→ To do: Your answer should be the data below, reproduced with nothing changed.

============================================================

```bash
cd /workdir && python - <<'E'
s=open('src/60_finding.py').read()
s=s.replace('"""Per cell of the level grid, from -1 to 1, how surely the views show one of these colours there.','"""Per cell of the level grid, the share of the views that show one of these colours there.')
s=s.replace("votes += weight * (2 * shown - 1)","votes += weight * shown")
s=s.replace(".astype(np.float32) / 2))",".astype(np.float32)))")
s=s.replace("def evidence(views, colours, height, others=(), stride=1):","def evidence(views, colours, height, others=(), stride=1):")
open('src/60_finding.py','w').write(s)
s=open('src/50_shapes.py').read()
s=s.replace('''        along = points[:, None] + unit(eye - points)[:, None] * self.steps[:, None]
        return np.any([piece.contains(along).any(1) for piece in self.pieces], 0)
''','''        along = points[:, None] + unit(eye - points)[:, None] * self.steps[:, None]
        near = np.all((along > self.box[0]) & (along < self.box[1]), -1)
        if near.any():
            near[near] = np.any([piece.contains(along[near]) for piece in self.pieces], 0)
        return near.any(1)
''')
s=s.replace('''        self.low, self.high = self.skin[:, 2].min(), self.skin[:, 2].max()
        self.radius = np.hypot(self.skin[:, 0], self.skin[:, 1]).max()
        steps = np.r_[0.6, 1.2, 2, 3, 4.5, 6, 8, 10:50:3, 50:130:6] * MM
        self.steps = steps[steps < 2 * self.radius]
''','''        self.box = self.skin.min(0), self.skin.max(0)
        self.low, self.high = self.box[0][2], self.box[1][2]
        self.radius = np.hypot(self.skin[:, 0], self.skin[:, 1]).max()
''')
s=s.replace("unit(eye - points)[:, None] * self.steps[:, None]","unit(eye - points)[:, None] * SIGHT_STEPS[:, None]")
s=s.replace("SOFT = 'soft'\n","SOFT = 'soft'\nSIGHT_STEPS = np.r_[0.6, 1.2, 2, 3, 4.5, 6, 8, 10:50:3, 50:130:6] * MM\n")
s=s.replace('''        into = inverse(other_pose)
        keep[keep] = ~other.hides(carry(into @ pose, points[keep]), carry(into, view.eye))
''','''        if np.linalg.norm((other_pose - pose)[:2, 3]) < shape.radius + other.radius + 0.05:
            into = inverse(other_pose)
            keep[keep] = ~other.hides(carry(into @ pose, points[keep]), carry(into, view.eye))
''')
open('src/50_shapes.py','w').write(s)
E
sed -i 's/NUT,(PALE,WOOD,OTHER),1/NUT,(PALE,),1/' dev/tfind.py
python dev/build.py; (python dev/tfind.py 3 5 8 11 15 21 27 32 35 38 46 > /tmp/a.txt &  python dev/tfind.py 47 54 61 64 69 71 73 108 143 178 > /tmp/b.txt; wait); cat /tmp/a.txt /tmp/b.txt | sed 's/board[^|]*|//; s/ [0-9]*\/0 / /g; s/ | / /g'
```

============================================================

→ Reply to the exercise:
```bash
cd /workdir && python - <<'E'
s=open('src/60_finding.py').read()
s=s.replace('"""Per cell of the level grid, from -1 to 1, how surely the views show one of these colours there.','"""Per cell of the level grid, the share of the views that show one of these colours there.')
s=s.replace("votes += weight * (2 * shown - 1)","votes += weight * shown")
s=s.replace(".astype(np.float32) / 2))",".astype(np.float32)))")
s=s.replace("def evidence(views, colours, height, others=(), stride=1):","def evidence(views, colours, height, others=(), stride=1):")
open('src/60_finding.py','w').write(s)
s=open('src/50_shapes.py').read()
s=s.replace('''        along = points[:, None] + unit(eye - points)[:, None] * self.steps[:, None]
        return np.any([piece.contains(along).any(1) for piece in self.pieces], 0)
''','''        along = points[:, None] + unit(eye - points)[:, None] * self.steps[:, None]
        near = np.all((along > self.box[0]) & (along < self.box[1]), -1)
        if near.any():
            near[near] = np.any([piece.contains(along[near]) for piece in self.pieces], 0)
        return near.any(1)
''')
s=s.replace('''        self.low, self.high = self.skin[:, 2].min(), self.skin[:, 2].max()
        self.radius = np.hypot(self.skin[:, 0], self.skin[:, 1]).max()
        steps = np.r_[0.6, 1.2, 2, 3, 4.5, 6, 8, 10:50:3, 50:130:6] * MM
        self.steps = steps[steps < 2 * self.radius]
''','''        self.box = self.skin.min(0), self.skin.max(0)
        self.low, self.high = self.box[0][2], self.box[1][2]
        self.radius = np.hypot(self.skin[:, 0], self.skin[:, 1]).max()
''')
s=s.replace("unit(eye - points)[:, None] * self.steps[:, None]","unit(eye - points)[:, None] * SIGHT_STEPS[:, None]")
s=s.replace("SOFT = 'soft'\n","SOFT = 'soft'\nSIGHT_STEPS = np.r_[0.6, 1.2, 2, 3, 4.5, 6, 8, 10:50:3, 50:130:6] * MM\n")
s=s.replace('''        into = inverse(other_pose)
        keep[keep] = ~other.hides(carry(into @ pose, points[keep]), carry(into, view.eye))
''','''        if np.linalg.norm((other_pose - pose)[:2, 3]) < shape.radius + other.radius + 0.05:
            into = inverse(other_pose)
            keep[keep] = ~other.hides(carry(into @ pose, points[keep]), carry(into, view.eye))
''')
open('src/50_shapes.py','w').write(s)
E
sed -i 's/NUT,(PALE,WOOD,OTHER),1/NUT,(PALE,),1/' dev/tfind.py
python dev/build.py; (python dev/tfind.py 3 5 8 11 15 21 27 32 35 38 46 > /tmp/a.txt &  python dev/tfind.py 47 54 61 64 69 71 73 108 143 178 > /tmp/b.txt; wait); cat /tmp/a.txt /tmp/b.txt | sed 's/board[^|]*|//; s/ [0-9]*\/0 / /g; s/ | / /g'
```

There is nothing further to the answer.